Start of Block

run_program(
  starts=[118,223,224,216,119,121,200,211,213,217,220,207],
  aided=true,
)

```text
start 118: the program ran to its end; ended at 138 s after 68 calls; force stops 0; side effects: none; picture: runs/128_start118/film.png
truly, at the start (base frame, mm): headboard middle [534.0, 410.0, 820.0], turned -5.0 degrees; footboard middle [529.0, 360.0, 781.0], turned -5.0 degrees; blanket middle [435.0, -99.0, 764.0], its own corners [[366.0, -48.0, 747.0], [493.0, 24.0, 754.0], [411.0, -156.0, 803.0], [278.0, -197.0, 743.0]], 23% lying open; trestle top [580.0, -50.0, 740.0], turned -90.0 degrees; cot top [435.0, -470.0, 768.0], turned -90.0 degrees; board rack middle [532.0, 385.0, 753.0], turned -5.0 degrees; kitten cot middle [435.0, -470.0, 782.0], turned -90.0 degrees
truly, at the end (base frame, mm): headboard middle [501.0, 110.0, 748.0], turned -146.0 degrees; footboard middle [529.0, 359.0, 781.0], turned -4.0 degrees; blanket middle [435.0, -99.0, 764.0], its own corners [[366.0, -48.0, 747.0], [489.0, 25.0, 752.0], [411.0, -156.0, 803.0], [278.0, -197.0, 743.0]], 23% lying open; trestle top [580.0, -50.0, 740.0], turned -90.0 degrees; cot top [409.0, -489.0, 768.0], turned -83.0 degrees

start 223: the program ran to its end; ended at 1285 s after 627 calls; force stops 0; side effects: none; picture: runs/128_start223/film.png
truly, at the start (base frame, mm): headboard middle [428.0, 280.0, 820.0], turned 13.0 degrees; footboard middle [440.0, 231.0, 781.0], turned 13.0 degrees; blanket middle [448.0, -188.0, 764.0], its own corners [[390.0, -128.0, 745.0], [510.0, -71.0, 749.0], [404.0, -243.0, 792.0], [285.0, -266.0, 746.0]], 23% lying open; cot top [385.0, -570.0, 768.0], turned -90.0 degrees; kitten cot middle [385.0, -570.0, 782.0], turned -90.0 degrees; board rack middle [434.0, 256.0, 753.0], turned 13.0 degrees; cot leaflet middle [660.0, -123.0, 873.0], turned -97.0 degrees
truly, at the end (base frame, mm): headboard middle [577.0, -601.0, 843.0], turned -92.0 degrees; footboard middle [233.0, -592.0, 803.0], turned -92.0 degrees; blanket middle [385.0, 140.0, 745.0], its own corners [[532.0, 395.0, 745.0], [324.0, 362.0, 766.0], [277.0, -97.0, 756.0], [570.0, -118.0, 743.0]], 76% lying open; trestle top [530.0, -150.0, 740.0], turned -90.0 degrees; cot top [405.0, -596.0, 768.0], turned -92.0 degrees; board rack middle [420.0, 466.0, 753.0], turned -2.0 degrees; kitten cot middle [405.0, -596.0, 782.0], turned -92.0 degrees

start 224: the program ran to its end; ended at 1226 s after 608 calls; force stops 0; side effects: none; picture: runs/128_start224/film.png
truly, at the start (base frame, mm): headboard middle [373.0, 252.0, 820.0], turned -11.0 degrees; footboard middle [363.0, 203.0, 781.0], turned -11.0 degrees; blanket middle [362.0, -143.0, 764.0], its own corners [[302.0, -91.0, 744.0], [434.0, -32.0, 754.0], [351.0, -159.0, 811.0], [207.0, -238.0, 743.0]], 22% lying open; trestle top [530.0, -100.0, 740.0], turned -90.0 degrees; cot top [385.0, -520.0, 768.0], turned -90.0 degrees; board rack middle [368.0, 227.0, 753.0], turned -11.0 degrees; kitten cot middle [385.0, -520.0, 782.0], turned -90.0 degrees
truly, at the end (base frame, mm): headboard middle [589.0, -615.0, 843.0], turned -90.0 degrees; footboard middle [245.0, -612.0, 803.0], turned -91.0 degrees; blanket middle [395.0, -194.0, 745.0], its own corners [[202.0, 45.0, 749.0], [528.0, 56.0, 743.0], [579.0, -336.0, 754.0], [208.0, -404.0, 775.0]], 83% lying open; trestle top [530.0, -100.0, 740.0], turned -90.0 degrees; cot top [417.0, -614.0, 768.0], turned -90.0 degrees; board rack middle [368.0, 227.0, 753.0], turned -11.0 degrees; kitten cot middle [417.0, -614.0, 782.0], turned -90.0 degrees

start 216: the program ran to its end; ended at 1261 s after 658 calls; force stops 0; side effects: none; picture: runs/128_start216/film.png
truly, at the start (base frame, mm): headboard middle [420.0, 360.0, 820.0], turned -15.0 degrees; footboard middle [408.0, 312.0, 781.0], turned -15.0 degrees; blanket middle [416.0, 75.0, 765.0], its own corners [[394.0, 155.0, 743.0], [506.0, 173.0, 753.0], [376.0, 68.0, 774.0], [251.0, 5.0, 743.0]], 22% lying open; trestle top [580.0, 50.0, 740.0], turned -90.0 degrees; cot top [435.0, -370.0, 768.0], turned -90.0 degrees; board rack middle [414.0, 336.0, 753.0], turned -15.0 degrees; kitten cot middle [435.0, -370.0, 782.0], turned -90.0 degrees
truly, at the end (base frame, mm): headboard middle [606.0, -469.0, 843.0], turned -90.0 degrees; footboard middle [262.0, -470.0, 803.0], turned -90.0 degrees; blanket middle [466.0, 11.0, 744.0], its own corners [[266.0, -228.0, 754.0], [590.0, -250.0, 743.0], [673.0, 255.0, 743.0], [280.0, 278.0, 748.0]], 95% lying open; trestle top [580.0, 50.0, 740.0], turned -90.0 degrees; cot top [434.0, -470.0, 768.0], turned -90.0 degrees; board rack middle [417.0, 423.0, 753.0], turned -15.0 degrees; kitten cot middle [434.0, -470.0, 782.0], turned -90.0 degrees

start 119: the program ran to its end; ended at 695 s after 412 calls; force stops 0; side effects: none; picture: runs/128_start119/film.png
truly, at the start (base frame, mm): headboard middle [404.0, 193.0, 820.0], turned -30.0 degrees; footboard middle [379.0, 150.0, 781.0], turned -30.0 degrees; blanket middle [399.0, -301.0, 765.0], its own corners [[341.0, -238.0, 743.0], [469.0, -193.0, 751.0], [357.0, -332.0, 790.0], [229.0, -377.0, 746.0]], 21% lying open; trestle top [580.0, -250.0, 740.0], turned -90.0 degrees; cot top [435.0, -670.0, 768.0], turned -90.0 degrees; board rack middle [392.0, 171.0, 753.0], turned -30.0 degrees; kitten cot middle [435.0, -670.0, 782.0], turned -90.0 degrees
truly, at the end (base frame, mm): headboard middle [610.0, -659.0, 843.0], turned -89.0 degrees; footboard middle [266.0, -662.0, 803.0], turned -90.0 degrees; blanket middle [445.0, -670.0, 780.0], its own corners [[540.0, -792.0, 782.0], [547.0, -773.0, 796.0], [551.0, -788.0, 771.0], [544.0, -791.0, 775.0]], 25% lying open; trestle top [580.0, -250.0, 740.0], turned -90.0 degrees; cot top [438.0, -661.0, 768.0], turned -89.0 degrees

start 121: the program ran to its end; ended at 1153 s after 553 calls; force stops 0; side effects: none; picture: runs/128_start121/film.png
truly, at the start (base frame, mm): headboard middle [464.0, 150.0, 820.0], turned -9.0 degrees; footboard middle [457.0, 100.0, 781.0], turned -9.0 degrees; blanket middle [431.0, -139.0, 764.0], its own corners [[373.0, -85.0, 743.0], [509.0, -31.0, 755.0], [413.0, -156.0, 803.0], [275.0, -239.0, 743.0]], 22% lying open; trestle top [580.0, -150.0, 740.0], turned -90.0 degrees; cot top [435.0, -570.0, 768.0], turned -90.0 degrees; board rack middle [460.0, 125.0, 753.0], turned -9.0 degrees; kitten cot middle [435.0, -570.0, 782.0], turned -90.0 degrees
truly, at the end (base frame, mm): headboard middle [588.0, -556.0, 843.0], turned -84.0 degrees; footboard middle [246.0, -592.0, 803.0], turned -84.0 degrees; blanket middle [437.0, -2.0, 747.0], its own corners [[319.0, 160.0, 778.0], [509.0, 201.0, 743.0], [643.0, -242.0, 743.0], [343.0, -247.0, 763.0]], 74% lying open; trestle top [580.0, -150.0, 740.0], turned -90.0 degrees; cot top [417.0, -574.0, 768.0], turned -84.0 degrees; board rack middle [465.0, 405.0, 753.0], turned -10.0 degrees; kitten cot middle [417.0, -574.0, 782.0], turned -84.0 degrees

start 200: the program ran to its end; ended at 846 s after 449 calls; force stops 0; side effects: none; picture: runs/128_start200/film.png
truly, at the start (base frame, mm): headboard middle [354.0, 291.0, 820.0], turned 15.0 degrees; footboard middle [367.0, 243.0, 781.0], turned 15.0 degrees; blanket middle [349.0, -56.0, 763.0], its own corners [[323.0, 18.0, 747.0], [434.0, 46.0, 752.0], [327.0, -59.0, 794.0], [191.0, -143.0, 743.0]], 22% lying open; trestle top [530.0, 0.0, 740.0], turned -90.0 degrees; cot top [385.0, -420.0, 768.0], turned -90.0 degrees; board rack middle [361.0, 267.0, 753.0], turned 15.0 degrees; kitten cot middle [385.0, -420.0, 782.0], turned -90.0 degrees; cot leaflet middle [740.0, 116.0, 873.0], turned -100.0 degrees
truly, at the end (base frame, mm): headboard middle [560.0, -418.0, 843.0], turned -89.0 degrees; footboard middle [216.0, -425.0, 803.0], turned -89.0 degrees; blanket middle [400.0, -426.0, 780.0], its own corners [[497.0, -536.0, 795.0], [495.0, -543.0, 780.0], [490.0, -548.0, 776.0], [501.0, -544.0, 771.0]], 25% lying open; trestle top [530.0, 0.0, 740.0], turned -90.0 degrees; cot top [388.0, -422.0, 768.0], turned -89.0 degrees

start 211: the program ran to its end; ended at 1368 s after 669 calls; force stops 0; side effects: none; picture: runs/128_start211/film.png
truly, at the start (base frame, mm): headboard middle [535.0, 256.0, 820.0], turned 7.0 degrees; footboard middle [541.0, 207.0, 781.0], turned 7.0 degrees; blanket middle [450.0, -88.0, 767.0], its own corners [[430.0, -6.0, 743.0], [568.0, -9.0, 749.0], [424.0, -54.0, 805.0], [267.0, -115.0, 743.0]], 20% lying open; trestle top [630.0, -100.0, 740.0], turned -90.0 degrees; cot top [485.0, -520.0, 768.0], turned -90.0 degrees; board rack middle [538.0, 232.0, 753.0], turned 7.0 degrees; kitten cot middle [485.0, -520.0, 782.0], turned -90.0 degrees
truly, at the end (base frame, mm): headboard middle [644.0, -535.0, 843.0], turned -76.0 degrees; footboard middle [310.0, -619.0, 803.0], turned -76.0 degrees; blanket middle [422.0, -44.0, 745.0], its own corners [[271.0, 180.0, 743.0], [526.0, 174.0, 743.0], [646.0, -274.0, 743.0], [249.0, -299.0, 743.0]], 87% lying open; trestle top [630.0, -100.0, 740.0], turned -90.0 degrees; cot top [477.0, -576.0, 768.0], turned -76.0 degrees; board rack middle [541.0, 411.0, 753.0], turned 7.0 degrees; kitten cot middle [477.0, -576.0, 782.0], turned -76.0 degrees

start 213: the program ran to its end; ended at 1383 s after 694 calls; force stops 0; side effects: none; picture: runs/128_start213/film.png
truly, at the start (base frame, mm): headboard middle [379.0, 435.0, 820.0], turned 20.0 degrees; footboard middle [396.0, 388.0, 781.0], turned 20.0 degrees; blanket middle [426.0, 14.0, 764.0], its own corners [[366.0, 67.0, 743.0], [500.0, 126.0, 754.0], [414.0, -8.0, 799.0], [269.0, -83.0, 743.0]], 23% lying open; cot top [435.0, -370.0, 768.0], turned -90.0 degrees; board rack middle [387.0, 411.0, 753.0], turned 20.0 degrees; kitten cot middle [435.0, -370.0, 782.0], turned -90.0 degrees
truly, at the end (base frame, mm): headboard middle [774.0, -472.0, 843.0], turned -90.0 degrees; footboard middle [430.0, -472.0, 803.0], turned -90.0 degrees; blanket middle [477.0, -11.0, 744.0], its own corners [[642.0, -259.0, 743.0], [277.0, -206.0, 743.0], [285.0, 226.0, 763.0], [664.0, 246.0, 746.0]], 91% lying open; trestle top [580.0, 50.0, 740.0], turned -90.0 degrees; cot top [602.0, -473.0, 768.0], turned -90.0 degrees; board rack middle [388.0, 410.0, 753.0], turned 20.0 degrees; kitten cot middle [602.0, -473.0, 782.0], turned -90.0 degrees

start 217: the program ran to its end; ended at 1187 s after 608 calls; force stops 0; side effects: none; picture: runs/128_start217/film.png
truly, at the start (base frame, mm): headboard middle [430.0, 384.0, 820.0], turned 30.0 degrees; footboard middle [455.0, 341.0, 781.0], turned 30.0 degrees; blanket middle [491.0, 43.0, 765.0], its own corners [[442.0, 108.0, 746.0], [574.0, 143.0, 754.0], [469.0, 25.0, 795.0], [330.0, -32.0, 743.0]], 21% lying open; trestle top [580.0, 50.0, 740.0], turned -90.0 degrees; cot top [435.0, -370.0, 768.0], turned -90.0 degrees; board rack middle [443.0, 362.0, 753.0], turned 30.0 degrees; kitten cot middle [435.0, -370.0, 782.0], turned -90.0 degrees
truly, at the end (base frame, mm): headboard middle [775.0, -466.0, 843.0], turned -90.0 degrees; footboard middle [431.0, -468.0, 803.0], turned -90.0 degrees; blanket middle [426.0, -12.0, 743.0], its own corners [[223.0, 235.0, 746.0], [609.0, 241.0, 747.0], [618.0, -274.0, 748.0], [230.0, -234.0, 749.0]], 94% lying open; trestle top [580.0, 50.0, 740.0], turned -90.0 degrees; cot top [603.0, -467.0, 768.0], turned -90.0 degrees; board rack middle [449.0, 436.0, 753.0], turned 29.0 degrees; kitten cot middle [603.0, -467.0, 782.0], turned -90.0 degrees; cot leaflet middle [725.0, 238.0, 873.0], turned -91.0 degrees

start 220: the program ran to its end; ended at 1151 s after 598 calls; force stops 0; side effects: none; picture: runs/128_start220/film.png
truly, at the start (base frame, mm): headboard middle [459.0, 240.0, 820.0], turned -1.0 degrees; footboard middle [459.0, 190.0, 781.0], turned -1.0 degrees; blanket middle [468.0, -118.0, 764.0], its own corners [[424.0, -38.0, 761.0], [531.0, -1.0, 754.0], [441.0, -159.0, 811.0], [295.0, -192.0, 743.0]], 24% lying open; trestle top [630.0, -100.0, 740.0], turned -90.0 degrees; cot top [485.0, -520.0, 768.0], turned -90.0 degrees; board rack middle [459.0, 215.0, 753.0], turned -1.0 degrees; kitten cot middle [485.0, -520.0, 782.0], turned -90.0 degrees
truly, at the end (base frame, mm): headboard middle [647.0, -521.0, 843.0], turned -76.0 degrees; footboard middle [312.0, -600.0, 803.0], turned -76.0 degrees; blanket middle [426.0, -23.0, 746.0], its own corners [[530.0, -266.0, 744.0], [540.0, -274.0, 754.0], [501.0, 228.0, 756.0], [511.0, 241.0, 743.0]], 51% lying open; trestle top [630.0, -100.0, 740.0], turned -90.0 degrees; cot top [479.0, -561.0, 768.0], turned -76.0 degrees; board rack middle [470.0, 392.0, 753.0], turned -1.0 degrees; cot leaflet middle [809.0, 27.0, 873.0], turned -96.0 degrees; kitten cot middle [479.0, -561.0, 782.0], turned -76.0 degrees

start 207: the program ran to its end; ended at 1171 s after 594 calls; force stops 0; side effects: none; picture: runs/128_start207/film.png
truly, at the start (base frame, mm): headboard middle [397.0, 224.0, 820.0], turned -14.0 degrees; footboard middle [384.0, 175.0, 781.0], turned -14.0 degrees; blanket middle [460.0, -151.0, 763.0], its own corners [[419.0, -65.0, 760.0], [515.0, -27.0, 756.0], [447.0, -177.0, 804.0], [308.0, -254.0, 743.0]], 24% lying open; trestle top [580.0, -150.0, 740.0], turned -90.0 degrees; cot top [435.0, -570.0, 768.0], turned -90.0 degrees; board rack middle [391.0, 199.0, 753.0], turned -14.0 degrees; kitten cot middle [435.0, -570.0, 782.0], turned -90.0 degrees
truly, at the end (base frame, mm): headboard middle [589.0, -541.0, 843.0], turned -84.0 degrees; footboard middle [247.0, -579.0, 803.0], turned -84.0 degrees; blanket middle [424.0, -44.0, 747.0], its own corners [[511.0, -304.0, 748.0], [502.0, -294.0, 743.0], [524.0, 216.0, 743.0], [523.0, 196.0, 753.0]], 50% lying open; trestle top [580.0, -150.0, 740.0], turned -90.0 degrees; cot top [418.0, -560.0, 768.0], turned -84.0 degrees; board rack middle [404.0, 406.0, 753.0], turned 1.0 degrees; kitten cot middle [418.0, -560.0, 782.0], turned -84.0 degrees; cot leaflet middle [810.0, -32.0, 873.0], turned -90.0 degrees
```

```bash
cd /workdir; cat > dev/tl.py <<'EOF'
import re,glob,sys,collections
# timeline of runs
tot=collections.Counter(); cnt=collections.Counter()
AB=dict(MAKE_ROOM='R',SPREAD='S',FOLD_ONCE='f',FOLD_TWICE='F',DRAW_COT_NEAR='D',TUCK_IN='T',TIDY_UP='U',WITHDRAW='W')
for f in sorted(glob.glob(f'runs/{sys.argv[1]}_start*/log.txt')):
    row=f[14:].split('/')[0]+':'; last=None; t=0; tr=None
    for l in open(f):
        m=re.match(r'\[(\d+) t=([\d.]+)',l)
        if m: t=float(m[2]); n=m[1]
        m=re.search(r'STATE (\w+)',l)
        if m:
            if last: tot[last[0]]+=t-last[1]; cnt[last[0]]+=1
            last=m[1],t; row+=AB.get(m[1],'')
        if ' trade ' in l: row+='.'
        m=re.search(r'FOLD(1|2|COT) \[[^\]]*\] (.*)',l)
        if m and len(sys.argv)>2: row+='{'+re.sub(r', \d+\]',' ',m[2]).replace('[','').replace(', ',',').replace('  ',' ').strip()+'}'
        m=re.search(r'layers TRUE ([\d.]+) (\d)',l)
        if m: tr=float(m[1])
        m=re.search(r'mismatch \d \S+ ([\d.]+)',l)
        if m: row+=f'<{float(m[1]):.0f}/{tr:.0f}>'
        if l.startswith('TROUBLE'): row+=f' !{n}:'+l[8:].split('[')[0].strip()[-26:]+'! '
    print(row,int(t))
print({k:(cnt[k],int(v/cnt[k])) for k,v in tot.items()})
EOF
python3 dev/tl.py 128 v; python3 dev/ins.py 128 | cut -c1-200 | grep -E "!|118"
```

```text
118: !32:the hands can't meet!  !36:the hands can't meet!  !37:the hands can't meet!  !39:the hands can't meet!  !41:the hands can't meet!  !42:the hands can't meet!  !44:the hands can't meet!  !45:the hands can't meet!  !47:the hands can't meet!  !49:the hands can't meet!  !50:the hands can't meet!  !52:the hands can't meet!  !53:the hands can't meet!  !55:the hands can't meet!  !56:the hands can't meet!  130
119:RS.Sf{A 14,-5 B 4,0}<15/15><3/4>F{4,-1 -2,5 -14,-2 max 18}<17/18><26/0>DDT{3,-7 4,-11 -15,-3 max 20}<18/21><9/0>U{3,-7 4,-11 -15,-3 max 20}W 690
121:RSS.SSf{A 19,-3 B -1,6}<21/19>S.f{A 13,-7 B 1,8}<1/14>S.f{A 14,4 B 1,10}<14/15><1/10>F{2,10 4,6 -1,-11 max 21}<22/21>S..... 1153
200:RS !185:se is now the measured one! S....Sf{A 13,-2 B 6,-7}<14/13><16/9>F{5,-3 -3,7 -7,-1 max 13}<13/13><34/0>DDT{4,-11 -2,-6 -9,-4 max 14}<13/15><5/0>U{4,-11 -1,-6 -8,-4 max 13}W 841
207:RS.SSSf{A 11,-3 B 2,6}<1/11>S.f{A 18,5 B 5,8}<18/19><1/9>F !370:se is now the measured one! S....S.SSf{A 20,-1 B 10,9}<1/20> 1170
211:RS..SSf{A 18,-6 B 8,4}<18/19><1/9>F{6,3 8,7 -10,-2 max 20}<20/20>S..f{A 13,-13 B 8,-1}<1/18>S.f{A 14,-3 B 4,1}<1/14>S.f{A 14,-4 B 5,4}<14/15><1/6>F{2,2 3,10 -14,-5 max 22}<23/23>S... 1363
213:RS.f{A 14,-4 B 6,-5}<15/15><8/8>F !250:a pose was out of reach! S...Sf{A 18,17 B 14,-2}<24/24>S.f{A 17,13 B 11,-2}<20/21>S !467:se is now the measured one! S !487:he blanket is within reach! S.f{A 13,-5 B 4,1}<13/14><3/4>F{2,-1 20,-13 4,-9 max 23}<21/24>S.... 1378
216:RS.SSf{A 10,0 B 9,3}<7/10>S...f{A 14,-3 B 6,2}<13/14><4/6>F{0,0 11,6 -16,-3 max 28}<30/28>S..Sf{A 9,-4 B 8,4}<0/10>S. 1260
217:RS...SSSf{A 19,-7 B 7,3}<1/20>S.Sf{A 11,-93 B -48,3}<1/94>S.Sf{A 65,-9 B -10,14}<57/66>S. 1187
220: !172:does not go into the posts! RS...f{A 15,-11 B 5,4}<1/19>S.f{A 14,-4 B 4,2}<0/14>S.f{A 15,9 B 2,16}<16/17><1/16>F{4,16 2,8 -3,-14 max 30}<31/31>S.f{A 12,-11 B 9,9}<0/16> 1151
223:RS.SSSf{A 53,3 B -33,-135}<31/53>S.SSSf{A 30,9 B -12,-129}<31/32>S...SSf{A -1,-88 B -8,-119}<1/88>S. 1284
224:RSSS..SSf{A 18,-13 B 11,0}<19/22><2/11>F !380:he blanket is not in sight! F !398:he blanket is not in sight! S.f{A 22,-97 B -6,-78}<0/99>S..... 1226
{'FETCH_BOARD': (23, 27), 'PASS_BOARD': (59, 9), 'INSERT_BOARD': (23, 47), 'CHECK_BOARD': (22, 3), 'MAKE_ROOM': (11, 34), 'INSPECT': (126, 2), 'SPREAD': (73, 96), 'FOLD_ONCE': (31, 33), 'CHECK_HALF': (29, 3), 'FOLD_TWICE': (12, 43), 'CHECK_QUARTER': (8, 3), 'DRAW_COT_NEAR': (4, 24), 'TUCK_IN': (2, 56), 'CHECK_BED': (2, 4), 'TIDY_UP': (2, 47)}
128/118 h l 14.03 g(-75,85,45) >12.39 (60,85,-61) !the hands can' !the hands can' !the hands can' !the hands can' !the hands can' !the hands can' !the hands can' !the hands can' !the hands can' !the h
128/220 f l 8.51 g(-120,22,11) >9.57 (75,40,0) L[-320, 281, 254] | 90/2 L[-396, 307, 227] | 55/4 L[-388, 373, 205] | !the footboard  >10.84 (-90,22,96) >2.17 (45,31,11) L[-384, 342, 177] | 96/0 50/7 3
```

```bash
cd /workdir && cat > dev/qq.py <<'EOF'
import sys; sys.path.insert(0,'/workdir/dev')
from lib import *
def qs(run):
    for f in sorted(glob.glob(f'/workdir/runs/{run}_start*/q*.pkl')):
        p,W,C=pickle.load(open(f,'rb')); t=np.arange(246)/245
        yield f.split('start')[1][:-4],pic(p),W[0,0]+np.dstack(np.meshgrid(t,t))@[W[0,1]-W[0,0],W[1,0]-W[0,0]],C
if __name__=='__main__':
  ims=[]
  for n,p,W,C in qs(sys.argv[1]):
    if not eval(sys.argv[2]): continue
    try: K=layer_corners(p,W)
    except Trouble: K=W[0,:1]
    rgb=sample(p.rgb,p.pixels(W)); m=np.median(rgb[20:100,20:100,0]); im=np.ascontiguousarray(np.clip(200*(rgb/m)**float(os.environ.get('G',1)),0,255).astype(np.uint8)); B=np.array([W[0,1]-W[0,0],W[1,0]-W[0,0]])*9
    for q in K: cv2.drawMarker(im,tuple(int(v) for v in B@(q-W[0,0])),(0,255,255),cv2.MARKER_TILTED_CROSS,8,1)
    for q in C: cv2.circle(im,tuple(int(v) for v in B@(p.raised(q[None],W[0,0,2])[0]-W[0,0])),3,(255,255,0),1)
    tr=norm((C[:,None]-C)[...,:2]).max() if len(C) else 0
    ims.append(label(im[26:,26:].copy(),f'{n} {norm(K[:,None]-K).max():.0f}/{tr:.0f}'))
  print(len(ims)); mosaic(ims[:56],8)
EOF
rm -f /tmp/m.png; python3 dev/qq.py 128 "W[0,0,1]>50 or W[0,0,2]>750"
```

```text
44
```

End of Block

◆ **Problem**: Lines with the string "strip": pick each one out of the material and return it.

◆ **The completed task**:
        if m and len(sys.argv)>2: row+='{'+re.sub(r', \d+\]',' ',m[2]).replace('[','').replace(', ',',').replace('  ',' ').strip()+'}'
        if l.startswith('TROUBLE'): row+=f' !{n}:'+l[8:].split('[')[0].strip()[-26:]+'! '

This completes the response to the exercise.